Перемещающиеся в центростремительном направлении по тонким А-дельта и С-волокнам болевые импульсы достигают сначала расположенные в спинномозговых ганглиях первые чувствительные нейроны, а затем достигают тел вторых нейронов, т. е. Т-клеток, расположенных в задних рогах спинного мозга. Кроме того, от аксонов первого чувствительного нейрона отходят коллатерали, которые оканчиваются на клетках желатинозной субстанции, аксоны которых также оканчиваются на Т-клетках. Нервные импульсы, поступающие по коллатералям тонких миелинизированных А-дельта-волокон оказывают тормозное действие на Т-клетки, в тоже время импульсация, приходящая в спинной мозг по немиелинизированным С-волокнам, нейтрализует это тормозное воздействие на Т-клетки, вызывая их стойкое возбуждение (стойкое болевое ощущение).

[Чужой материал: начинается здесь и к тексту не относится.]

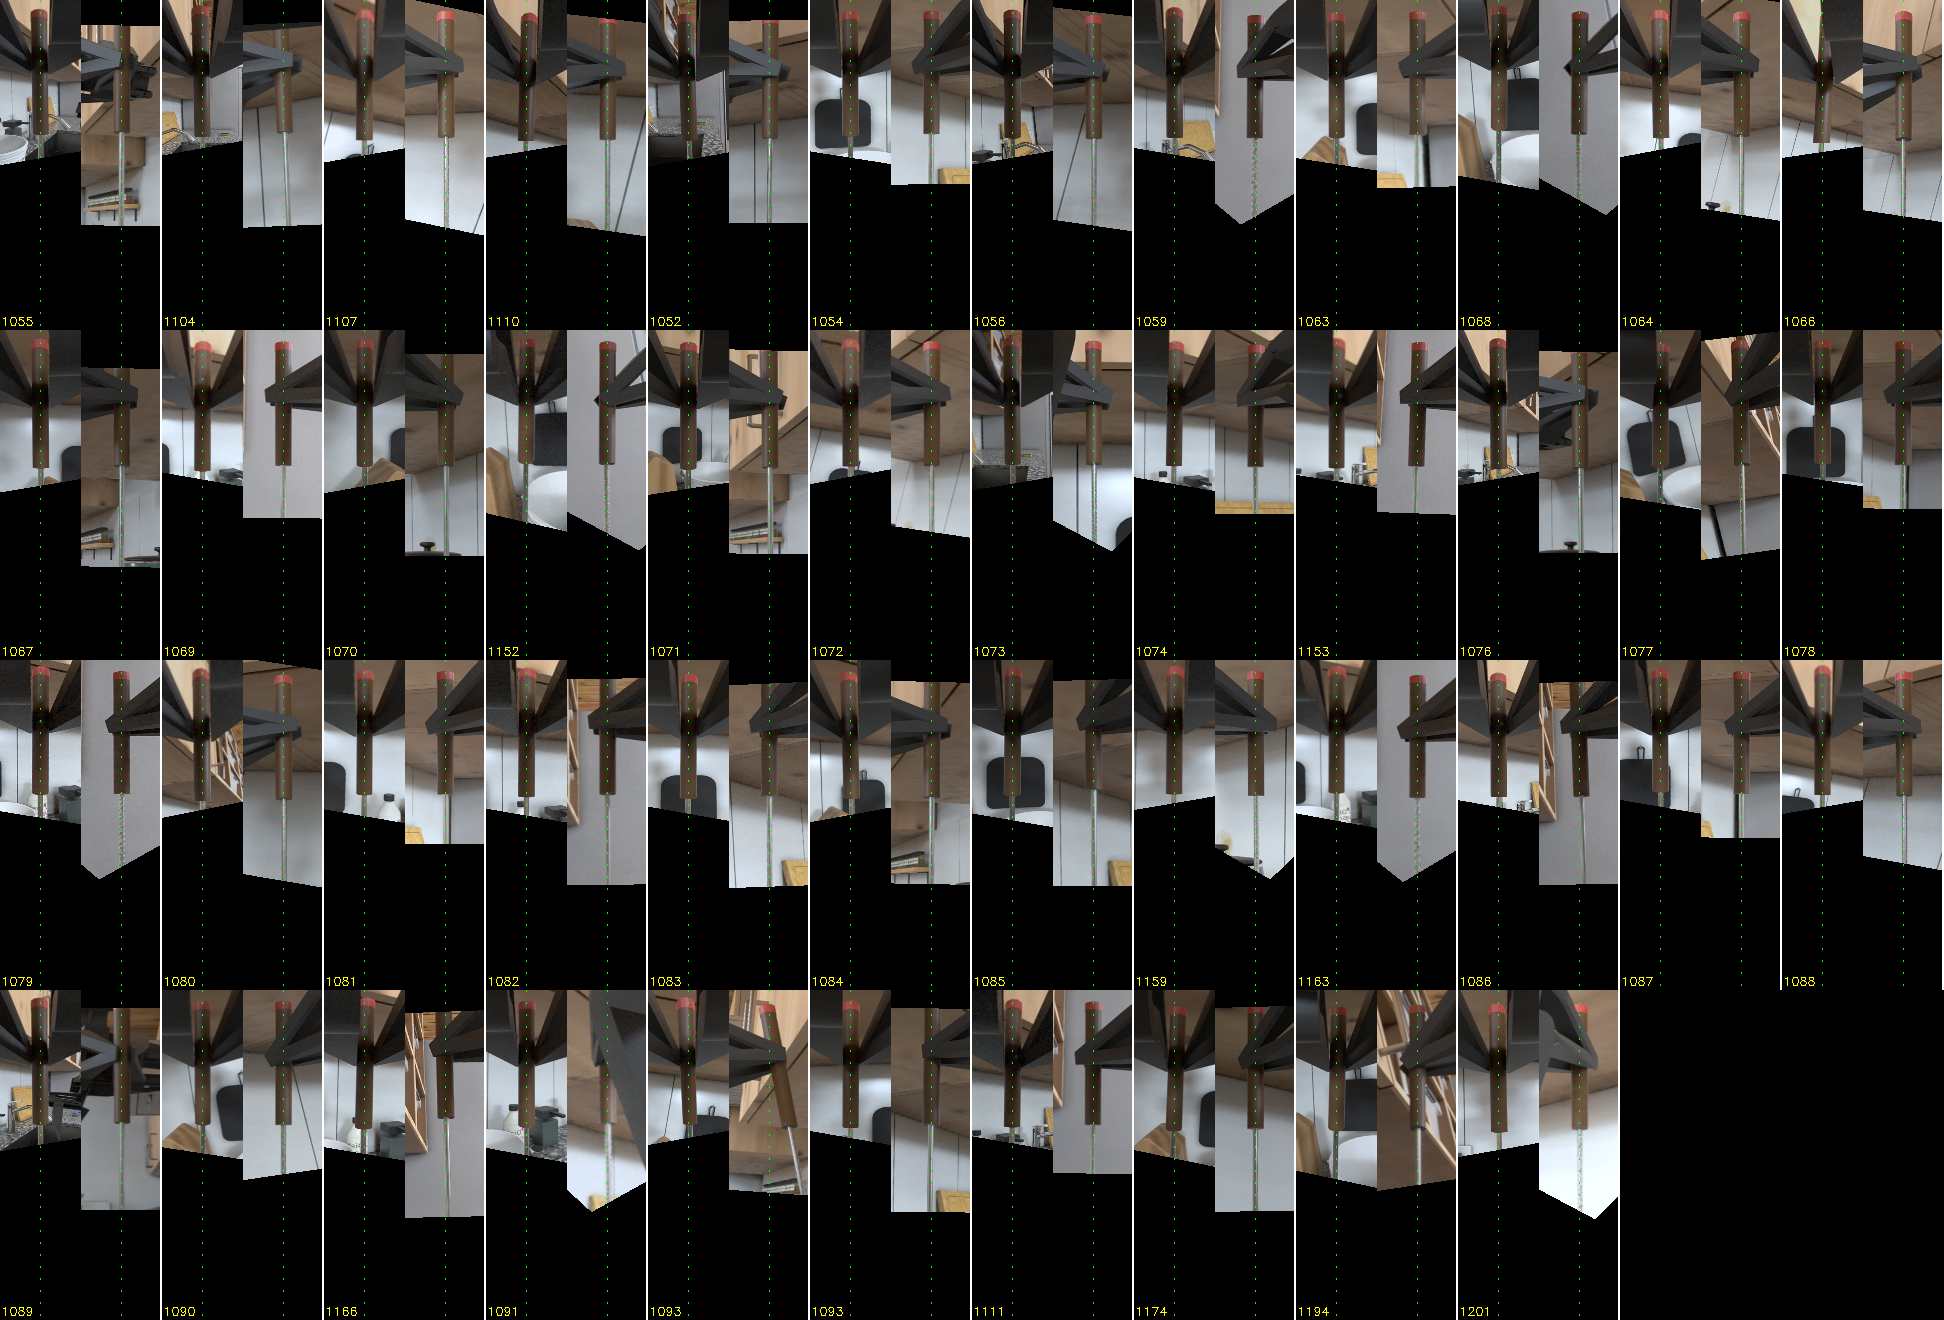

Мелзаком и Уоллом в 1965 году было высказано предположение, что усиление импульсации по толстым волокнам (А-альфа) может затормозить это стойкое возбуждение и привести к облегчению боли. Таким образом, первым центральным звеном, воспринимающим афферентную информацию, является нейрональная система заднего рога спинного мозга.

Отсюда возбуждение распространяется по ряду путей, один из них - восходящие афферентные тракты (неоспинноталамический путь и палеоспинноталамический путь). Они проводят возбуждение к вышележащим отделам: ретикулярной формации, гипоталамусу, таламусу, к базальным ганглиям, лимбической системе и коре больших полушарий.

Функционирование нейронов задних рогов спинного мозга регулируется супраспинальной антиноцицептивной системой, которая представлена комплексом структур, оказывающих нисходящее тормозящее влияние на передачу болевых импульсов с первичных афферентных волокон на вставочные нейроны. К этим структурам относятся ядра среднего мозга (околоводопроводное серое вещество), продолговатого мозга (большое ядро шва, крупноклеточное, гигантоклеточное, парагигантоклеточное и латеральное ретикулярное ядра; голубое пятно). Данная система имеет сложное строение и гетерогенна по своим механизмам. В настоящее время наиболее изучены три ее механизма: опиоидный, серотонинергический и адренергический, каждый из которых имеет свои морфологические и физиологические особенности.

Основными медиаторами антиноцицептивной системы являются опиатоподобные нейропептиды

Энкефалины и эндорфины. Структуры антиноцицептивной системы содержат большое количество опиатных рецепторов, которые воспринимают не только адекватные эндогенные медиаторы, но и имеющие с ними химическое сходство болеутоляющие наркотические препараты. При этом наркотические анальгетики активируют богатую опиатными рецепторами

антиноцицептивную систему, способствуя таким образом подавлению чувства боли. В процессе изучения эндогенных опиатоподобных нейропептидов уточнялось их строение. Это позволило создать препараты, являющиеся их антогонистами (налоксон, налтраксон).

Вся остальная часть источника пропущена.